Удивительно, что после столь ясного и наглядного урока некоторые теоретики ещё и теперь продолжают нарочито преуменьшать роль личности в истории. Кажется, уже начинает забываться, как отпечаток данной личности, даже её совершенно частных привычек и склонностей, накладывался на жизнь огромного общества. Сталин, например, любил работать по ночам. Этого было достаточно, чтобы весь государственный аппарат перестроил свою работу на противоестественный ночной лад. Ни один из ответственных работников, даже ни один рядовой инженер не мог обеспечить себе ночью нормальный сон, его то и дело поднимали с постели по телефону и вызывали на производство, а десятки тысяч работников и вовсе ложились спать не ночью, а утром. Спали урывками, в два-три приёма, лишались возможности проводить вечера в кругу семьи, посетить театр или концерт, не смели, даже находясь в отпуске, уехать куда-нибудь, не оставив начальству своего адреса. Так продолжалось не месяц, не год, но лет пятнадцать.
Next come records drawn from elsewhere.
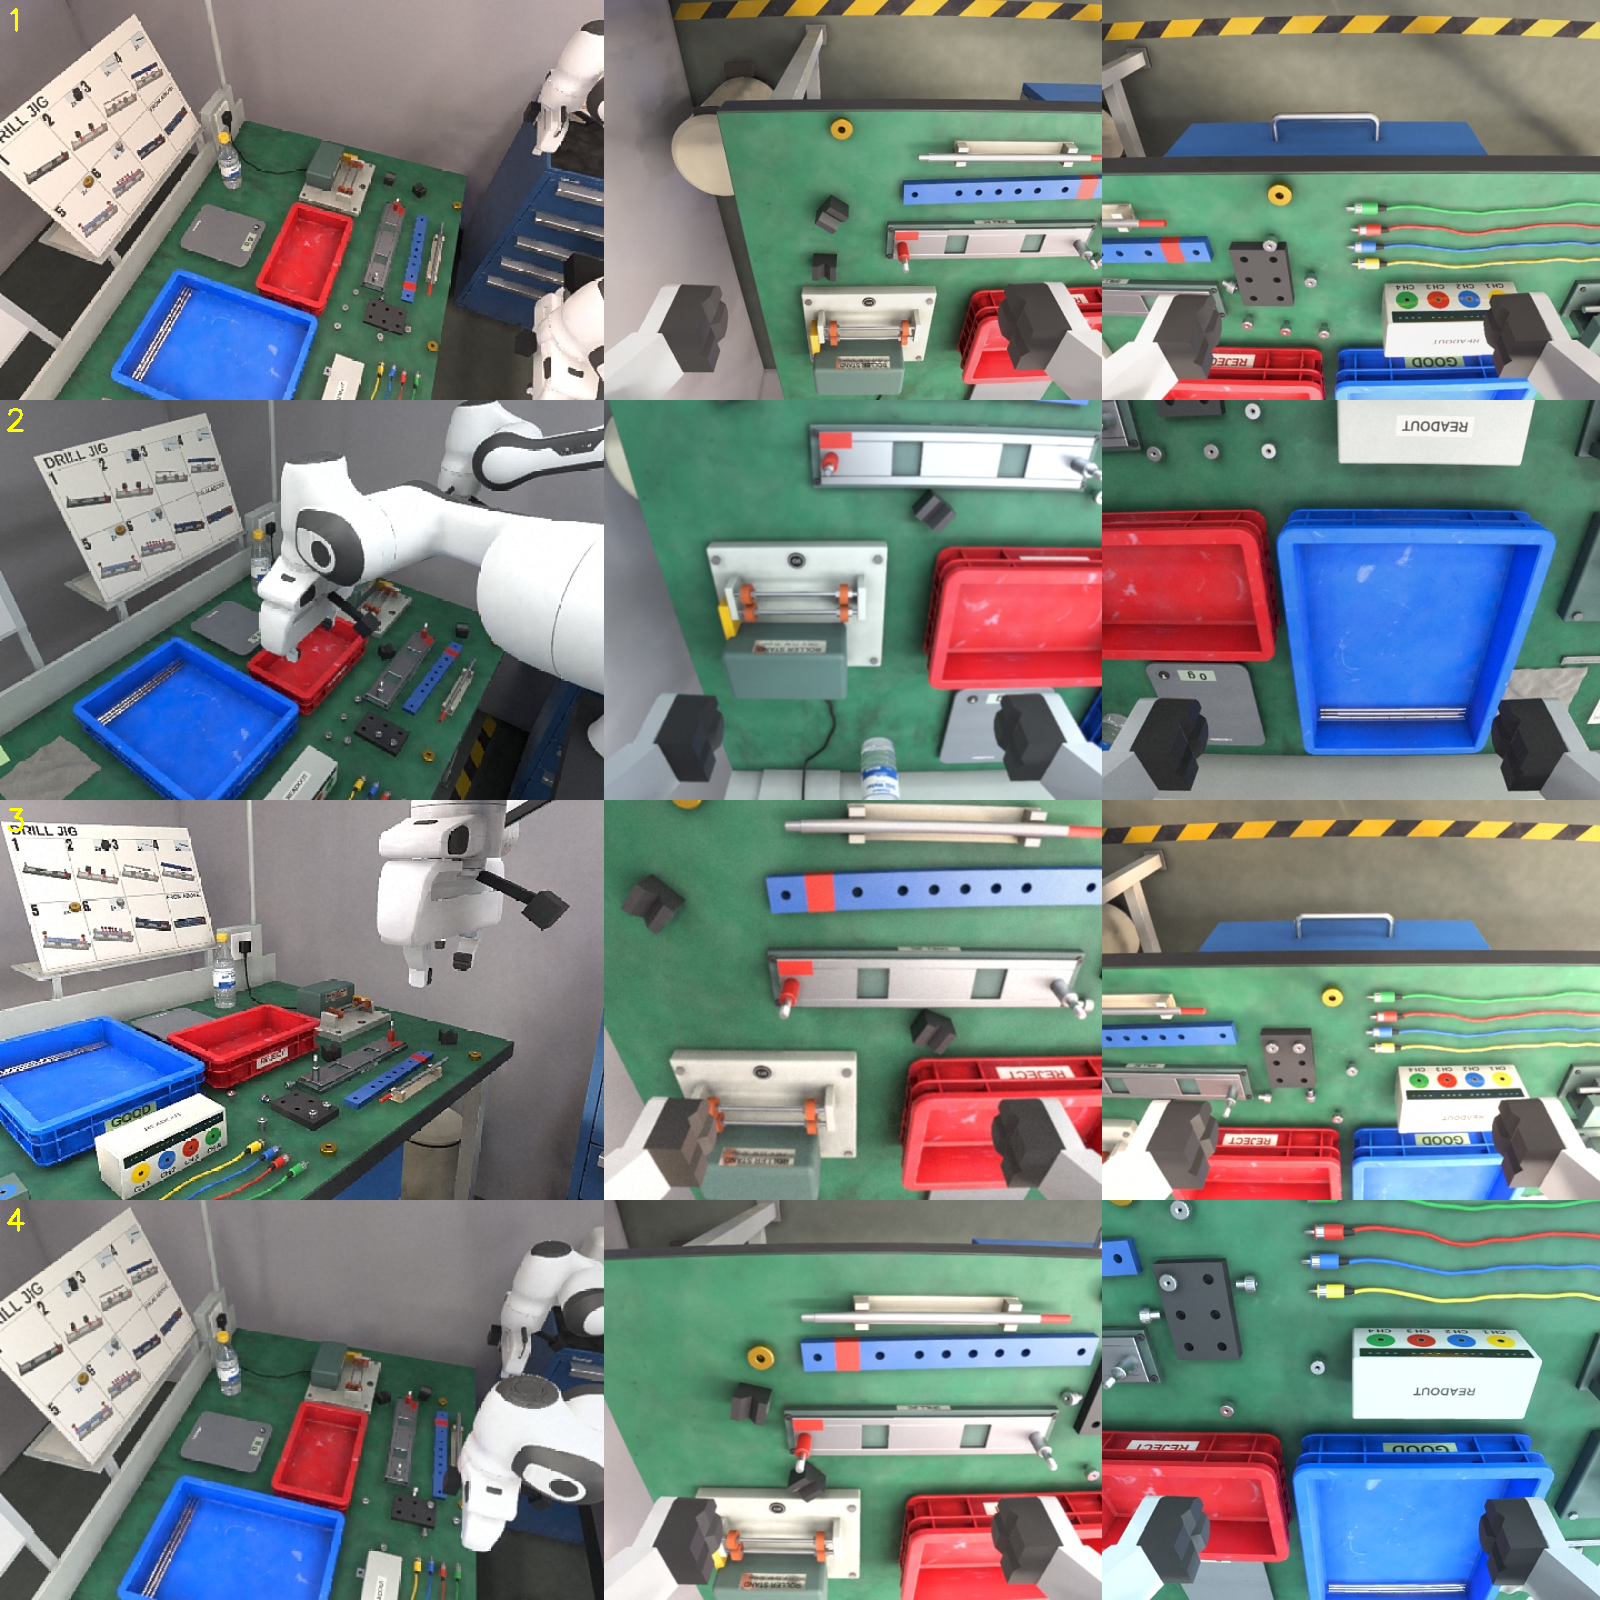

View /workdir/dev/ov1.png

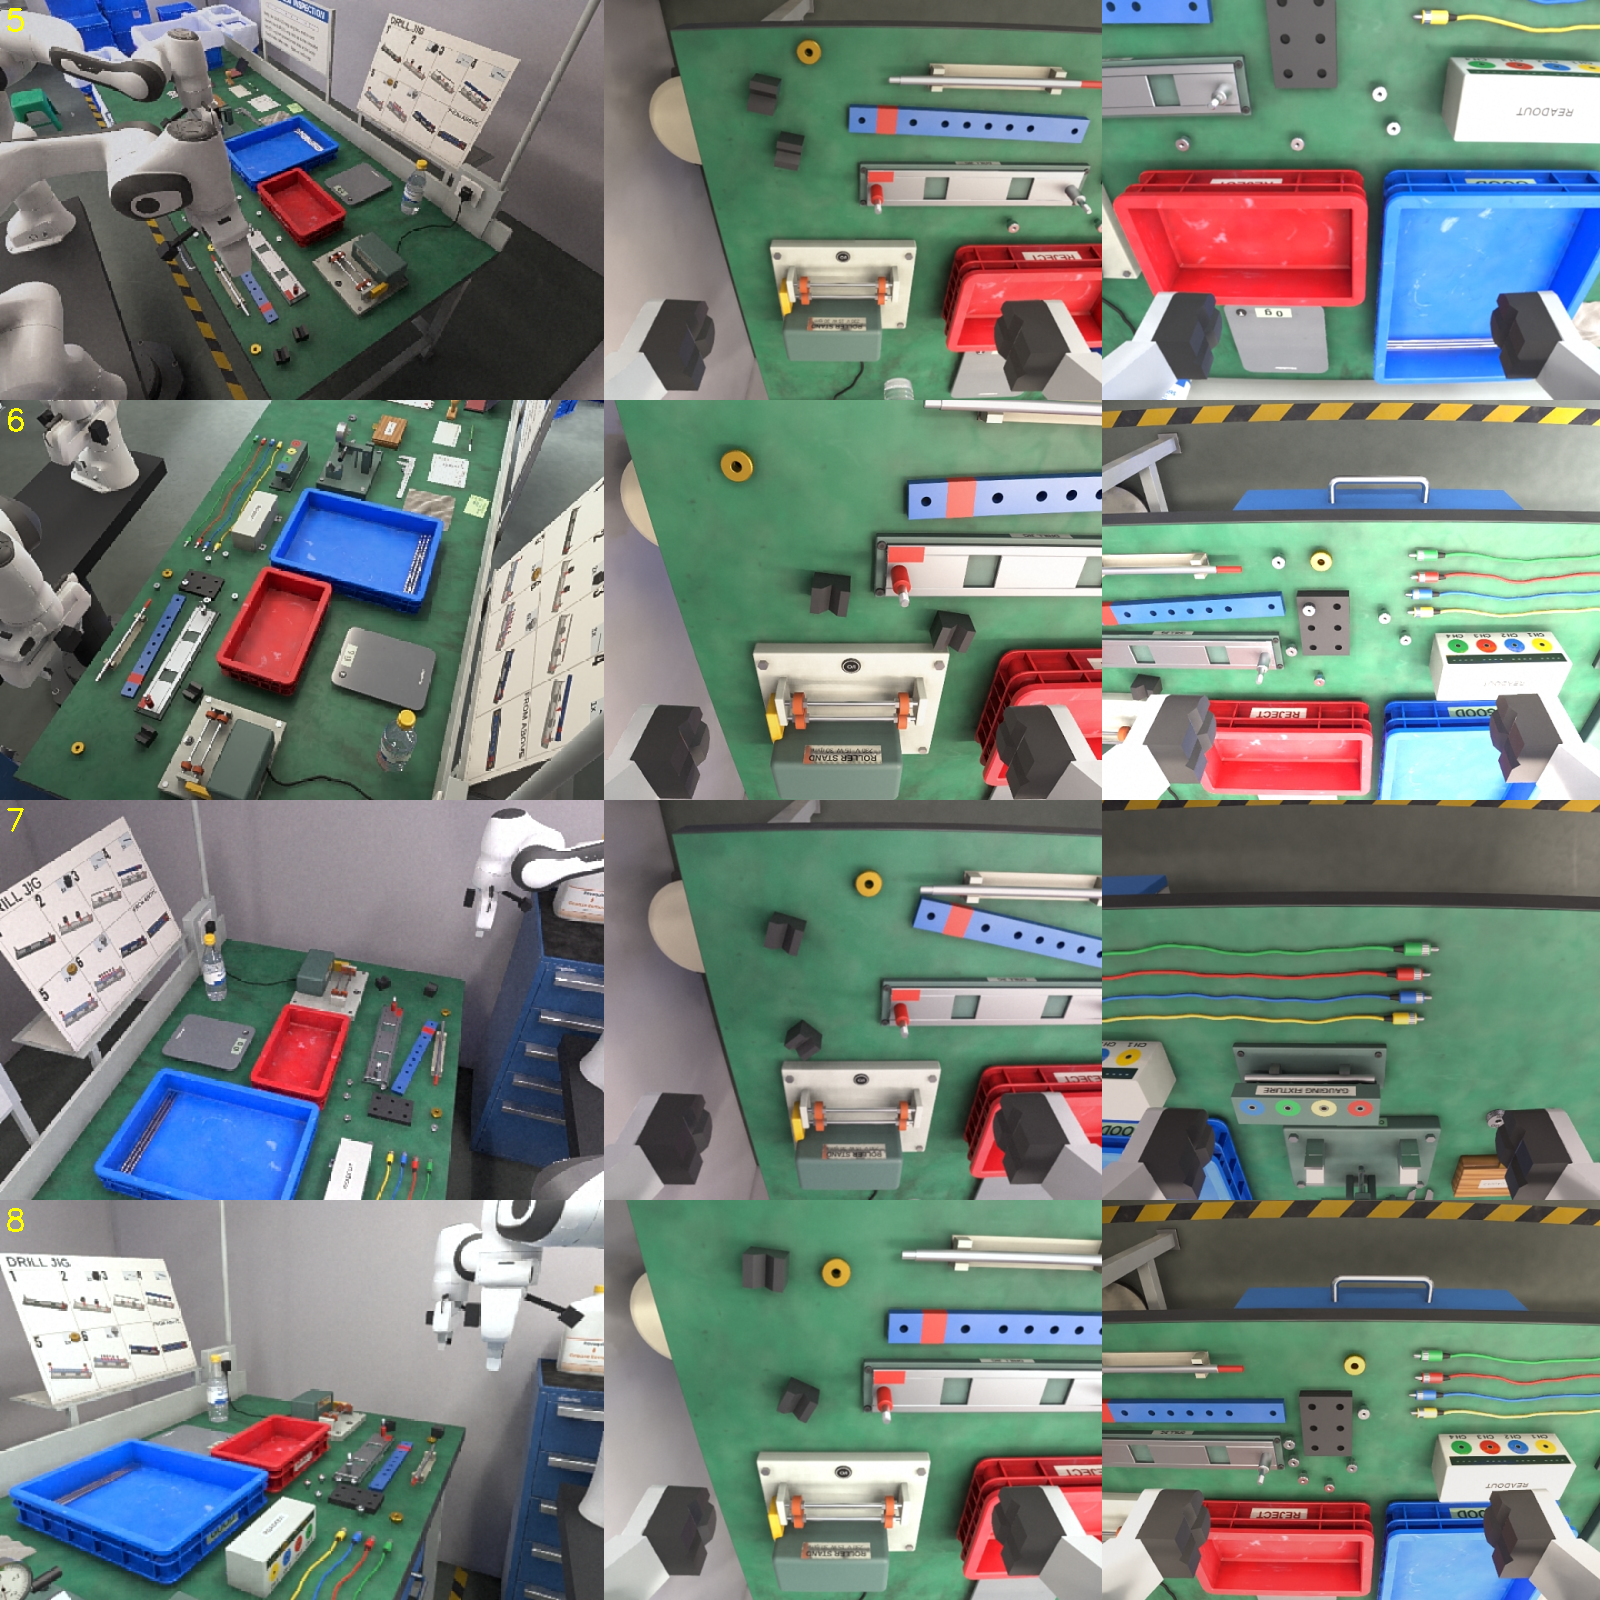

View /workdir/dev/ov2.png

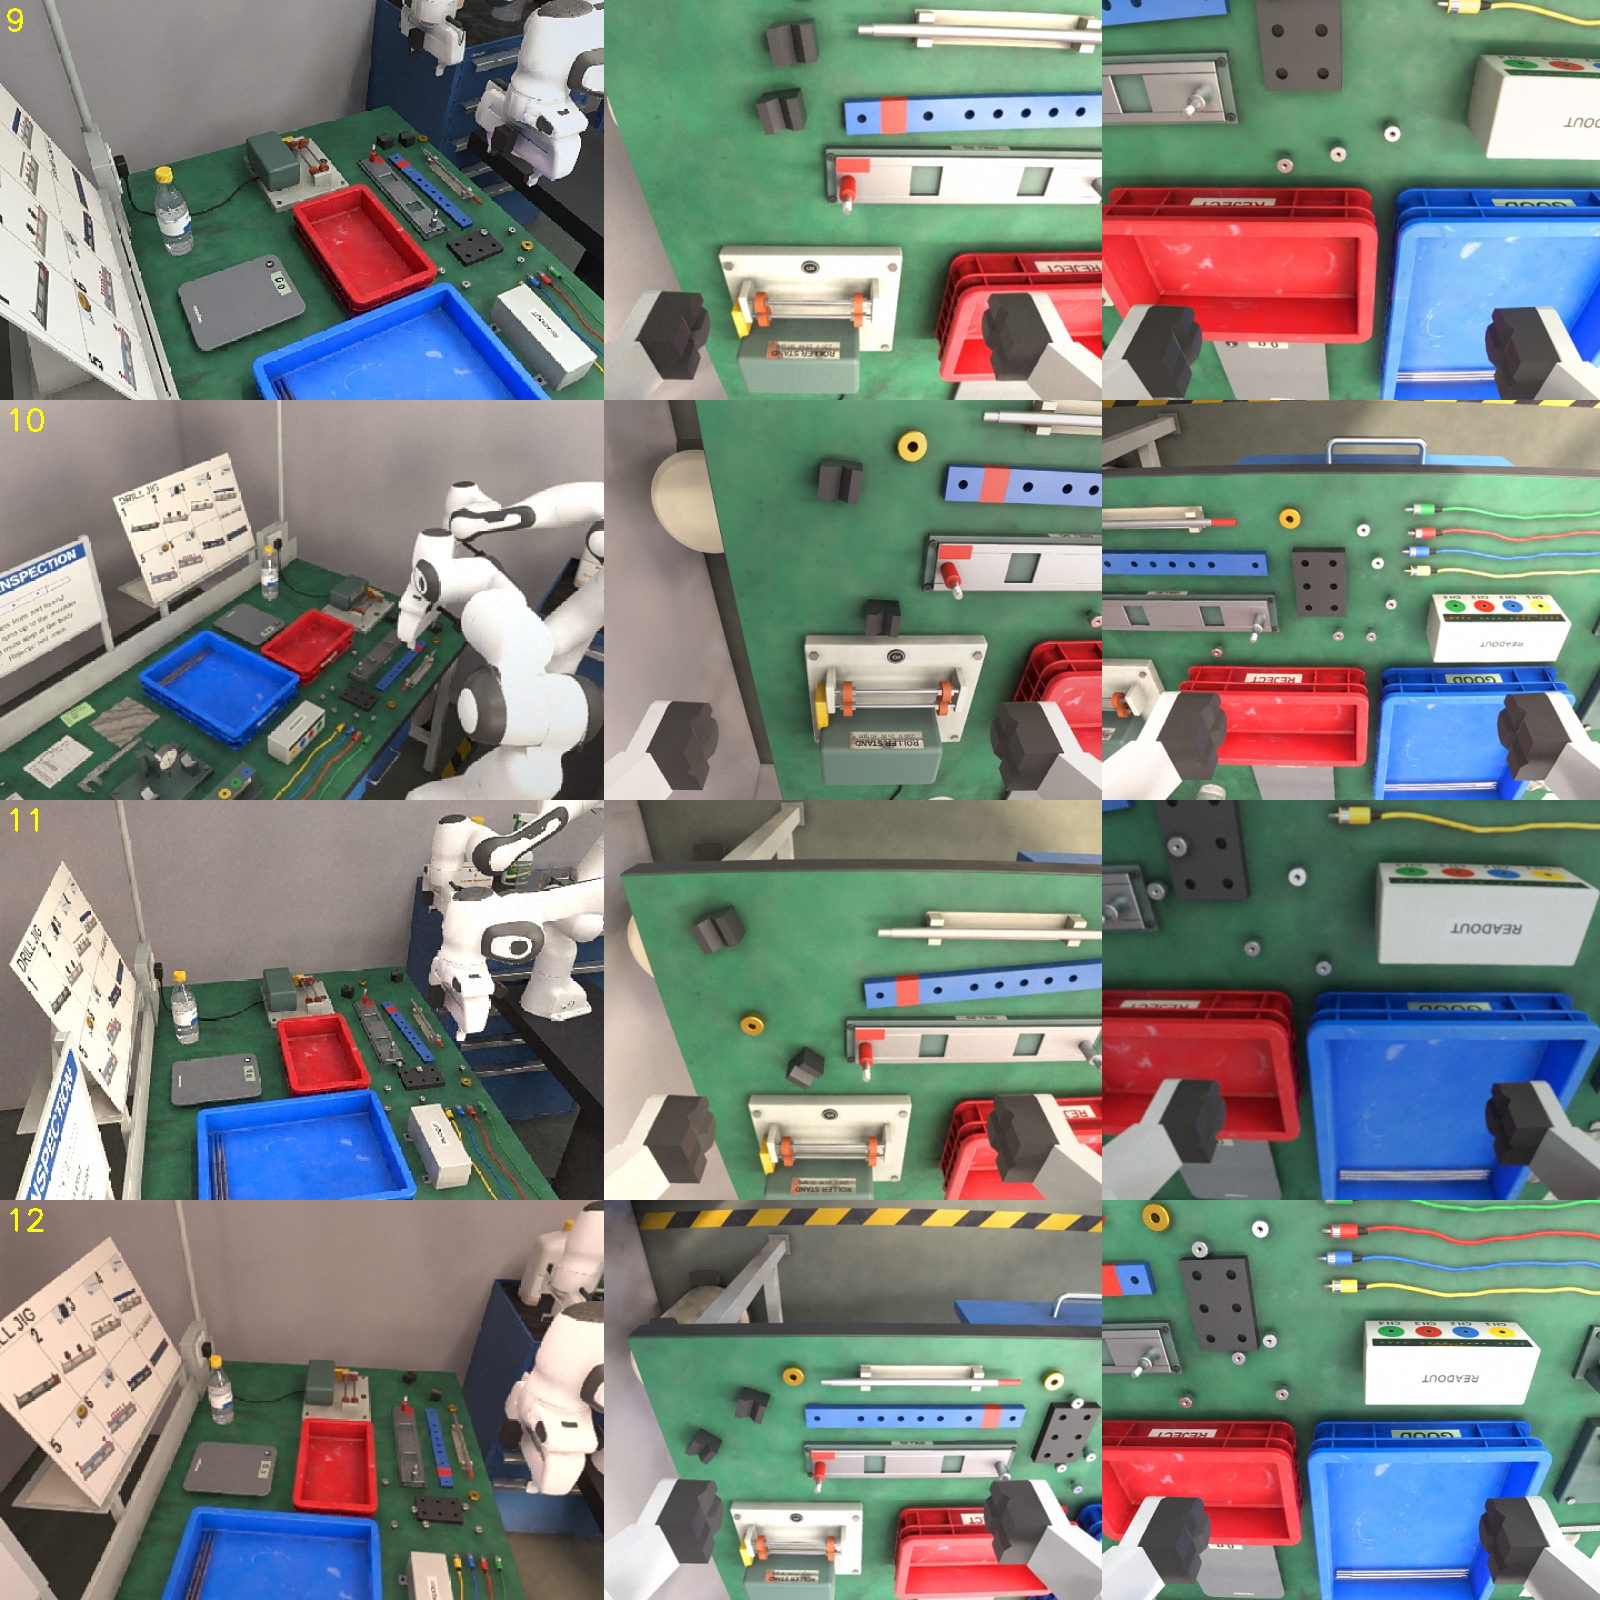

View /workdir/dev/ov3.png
Отчасти от страха перед выступлением с трибуны даже перед десять раз «просеянной» аудиторией, отчасти от величайшего презрения к народу, над которым он мог себе позволить всё, что хотел, Сталин в последние годы своей жизни почти не появлялся публично. А когда в 1949 году было с такой помпой, какой не знала всемирная история, и с таким раболепием, какого она тоже не знала, отпраздновано его 70-летие, он, присутствуя на банкете и на концерте, данных в его честь с пышностью «Тысячи и одной ночи», не проронил ни единого звука. Наглость перешла всё границы. Даже слова самой простой благодарности не сорвалось с его языка. Он казался мрачным и недовольным, хотя оставалось совершенно непонятно — чем.
В самом деле: это был как раз зенит его могущества. Завершалась его последняя великая международная акция: коммунизация Китая. Что же его угнетало? Изобретение американцами водородной бомбы? Но Советский Союз и сам овладевал уже термоядерным оружием. Или проявилось просто минутное дурное настроение, какое бывает у всякого деспота? Но хотя бы ради декорума можно было в присутствии десятков иностранных наблюдателей подавить это скверное настроение в такой знаменательный день, перед лицом буквально всего мира. Очевидно, что-то более глубокое, не поддающееся усилиям воли, грызло его. Это было знание о том, что происходит вне Энрофа — знание, почерпаемое им в состоянии хохха.
Не знаю, видел ли его когда бы то ни было кто-нибудь в этом состоянии. В 30-х и 40-х годах он владел хоххой настолько, что зачастую ему удавалось вызвать её по своему желанию. Обычно это происходило к концу ночи, причём зимою чаще, чем летом: тогда мешал слишком ранний рассвет. Всё думали, что он отдыхает, спит, и уж конечно никто не дерзнул бы нарушить его покой ни при каких обстоятельствах. Впрочем, войти никто не смог бы, даже если бы захотел, так как дверь он запирал изнутри. Свет в комнате оставался затенён, но не погашен. И если бы кто-нибудь невидимый проник туда в этот час, он застал бы вождя не спящим, а сидящим в глубоком, покойном кресле. Выражение лица, какого не видел у него никто никогда, произвело бы воистину потрясающее впечатление. Колоссально расширившиеся, чёрные глаза смотрели в пространство немигающим взором. Странный матовый румянец проступал на коже щек, совершенно утративших свою обычную маслянистость. Морщины казались исчезнувшими, всё лицо неузнаваемо помолодевшим. Кожа лба натягивалась так, что лоб казался больше обычного. Дыхание было редким и очень глубоким. Руки покоились на подлокотниках, пальцы временами слабо перебирали по их краям.